What I Do and Why this Website (updated
April 2008)
When you take an interest in major world problems of
our time, it's like pulling on a tangled ball of string.
You can't unravel one loop until you've understood the interconnections
with all the rest. As such, my work is extremely varied, but what
joins it all up is a
fundamental passion for that
which gives life - with community that is social, ecological and even
spiritual.
The purpose of
this website is to represent myself professionally in self-employment and
to make available material unearthed over more than three decades of
exploration, action and reflection.
It comprises a constantly growing range of work representing my field of
human ecology - the study and participation in the relationships
between the natural environment and the social environment. Some would
define human ecology as simply being the relationships between
population, environment, resources and technology (PRET). I don't think
this goes far enough. We need also to incorporate the psychological and
spiritual context of what it means to be human beings. I therefore do
human ecology with attitude. It is linked together always by asking such questions as, "Is what
I'm doing now feeding the hungry?", "Is it relevant to the poor or to
the broken in nature?", "Does it contribute to
understanding and meaningfulness?", and, "Does it give
life?"
The articles
reproduced in the publications sections of this website are normally material that
has already been published in print media elsewhere and has therefore
passed through a third party refereeing or editing process. The contents range from items
that appeared in small local newspapers to national newspaper
features, papers in peer reviewed scholarly journals,
reports and deliveries at
conferences. There is a small amount of 3rd party material where I've
scanned vital material e.g.
Camara's Spiral of Violence, or Esquivel's Stations,
that's gone right out of print. In sum, the pages on this site reflect what I have so far found
human
ecology to be about. This is not uncontroversial - according to Harvard University's law school, this website has been one of 854
blocked
by the People's Republic of China . How's that for a bit of, shall we
say, relaxing "armchair
persecution"?!
Campaigns,
Work & Writing
My
best-known work includes Scottish land reform especially with the Isle of
Eigg (1990 - present), the Harris superquarry battle (1992 - 2004), the
spirituality of community, identity, belonging and place (1986 - present),
nonviolence and understanding war (1976 - present), and the development of
human ecology in Scotland (1990 - present).
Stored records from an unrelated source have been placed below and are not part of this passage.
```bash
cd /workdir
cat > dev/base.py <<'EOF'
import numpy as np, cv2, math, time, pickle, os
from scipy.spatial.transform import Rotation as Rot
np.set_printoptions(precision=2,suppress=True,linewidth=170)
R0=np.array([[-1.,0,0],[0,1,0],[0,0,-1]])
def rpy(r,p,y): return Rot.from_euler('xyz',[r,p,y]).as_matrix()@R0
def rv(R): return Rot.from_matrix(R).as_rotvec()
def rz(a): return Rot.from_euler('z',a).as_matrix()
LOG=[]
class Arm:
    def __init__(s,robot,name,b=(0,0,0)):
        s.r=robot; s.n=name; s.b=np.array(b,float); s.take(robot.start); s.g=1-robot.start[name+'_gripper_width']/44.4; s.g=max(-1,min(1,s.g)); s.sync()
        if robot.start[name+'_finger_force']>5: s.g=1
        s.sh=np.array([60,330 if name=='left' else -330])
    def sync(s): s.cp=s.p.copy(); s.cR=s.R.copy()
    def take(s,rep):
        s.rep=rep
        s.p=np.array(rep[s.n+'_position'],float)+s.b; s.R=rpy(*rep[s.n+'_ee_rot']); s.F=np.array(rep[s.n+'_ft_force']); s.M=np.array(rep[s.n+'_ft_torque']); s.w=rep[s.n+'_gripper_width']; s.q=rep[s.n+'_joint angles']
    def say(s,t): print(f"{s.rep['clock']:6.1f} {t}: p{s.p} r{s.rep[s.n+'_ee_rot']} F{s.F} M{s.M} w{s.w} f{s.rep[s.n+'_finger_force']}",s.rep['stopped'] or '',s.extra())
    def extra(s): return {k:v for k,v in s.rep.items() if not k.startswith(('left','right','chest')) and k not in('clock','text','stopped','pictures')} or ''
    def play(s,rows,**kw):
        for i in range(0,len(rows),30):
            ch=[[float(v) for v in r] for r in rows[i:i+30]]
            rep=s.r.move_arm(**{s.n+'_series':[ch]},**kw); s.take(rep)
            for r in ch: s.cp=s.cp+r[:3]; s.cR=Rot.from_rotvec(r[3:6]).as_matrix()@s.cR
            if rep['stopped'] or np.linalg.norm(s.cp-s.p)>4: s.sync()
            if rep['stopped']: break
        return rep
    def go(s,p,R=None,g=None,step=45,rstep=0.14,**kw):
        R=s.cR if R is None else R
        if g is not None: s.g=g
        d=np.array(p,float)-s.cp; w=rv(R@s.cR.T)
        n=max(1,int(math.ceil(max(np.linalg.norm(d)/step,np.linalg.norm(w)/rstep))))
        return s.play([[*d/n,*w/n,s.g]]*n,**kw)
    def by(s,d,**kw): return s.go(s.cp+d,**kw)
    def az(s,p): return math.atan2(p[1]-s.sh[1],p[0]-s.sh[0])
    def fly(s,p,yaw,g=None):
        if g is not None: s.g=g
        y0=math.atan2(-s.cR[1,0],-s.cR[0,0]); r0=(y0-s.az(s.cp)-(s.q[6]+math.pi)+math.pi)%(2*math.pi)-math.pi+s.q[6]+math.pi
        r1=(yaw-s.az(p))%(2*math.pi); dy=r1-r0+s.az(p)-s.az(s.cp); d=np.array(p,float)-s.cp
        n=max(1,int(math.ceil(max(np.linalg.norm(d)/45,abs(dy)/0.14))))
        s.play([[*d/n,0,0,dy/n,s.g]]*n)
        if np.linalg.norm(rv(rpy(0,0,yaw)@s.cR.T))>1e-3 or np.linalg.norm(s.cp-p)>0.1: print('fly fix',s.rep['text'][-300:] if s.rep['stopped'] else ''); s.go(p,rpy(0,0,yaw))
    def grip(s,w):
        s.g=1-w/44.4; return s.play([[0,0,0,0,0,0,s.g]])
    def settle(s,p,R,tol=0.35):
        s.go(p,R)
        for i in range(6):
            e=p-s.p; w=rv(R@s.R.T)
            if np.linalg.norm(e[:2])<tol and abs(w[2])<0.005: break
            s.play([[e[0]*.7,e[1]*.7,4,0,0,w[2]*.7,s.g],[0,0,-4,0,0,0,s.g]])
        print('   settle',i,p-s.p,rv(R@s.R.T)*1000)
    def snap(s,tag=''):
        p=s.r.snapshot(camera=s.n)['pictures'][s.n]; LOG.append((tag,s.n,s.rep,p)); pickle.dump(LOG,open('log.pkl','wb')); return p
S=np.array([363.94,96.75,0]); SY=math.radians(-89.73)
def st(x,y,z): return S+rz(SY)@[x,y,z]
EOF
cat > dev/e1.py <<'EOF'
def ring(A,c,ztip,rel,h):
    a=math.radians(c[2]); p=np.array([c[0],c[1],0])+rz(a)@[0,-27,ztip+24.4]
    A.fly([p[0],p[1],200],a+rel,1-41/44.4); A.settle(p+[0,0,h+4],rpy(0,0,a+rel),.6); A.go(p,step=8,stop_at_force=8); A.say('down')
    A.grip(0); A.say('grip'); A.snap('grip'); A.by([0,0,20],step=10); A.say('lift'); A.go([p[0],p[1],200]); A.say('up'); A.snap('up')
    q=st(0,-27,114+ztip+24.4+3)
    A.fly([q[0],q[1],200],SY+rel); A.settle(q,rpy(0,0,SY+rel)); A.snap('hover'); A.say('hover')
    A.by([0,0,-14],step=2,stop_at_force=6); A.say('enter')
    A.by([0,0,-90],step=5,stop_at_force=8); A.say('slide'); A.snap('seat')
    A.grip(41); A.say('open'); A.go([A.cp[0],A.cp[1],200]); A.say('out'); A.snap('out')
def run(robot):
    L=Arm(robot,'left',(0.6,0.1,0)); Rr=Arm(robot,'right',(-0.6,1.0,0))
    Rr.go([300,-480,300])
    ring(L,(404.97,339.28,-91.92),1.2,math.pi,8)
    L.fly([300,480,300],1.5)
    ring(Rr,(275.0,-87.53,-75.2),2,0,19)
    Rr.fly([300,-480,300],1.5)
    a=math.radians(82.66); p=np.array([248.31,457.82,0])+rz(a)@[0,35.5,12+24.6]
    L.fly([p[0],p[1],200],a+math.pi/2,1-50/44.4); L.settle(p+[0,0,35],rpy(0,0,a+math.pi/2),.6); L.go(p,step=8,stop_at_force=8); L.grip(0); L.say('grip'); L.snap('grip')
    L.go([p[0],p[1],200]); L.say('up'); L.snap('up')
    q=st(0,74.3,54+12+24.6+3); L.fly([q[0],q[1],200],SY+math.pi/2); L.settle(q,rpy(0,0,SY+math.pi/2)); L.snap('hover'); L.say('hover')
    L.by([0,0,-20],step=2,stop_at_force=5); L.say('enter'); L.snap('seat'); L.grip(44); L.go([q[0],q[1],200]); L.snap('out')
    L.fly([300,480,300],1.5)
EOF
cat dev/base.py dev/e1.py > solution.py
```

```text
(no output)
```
Click
this video link to view a 90 second "Pressure Point" film of
my work with urban deprivation and land reform from Scottish TV's
"Politics Now" programme of 16-09-04 (requires Real Player or Windows Media
Player).
Less well-known is my work
with South Pacific education, development and ethnography (1980-91), sustainable tropical forestry (1984-95), micro-hydro electric and
alternative energy (1978-86), the depth psychology of cigarette advertising (1995-96),
the "Glasgow Two" release campaign with TC Campbell (1994 -
2000), NGO
marketing, PR, finance & management (1980 - 1990), parapsychology and the psychology of
consciousness (1973 - 1980), cultural psychotherapy, conflict and power analysis
(1994 - present) and the GalGael Trust, urban poverty and cultural renewal
(1997 - present).
For press interviews on some of
these issues click here, as well as
my book, Soil and Soul: People versus Corporate Power,
where I've interwoven theory of "engaging the powers" with accounts of growing
up on the Isle of Lewis, the land reform campaign on Eigg, and
Harris superquarry campaign.
As of 2006 this had sold 10,000 copies and is available in the paperback
edition at £8.99 from the Scottish-managed London publisher, Aurum Press
(part of Quarto), with USA distribution from Trafalgar Square
Books. A French translation has been available from Editions Yves
Michel since March 2005, and I would welcome interest from other
potential translators in this work that has variously been described as
"world changing" (George Monbiot), "life changing"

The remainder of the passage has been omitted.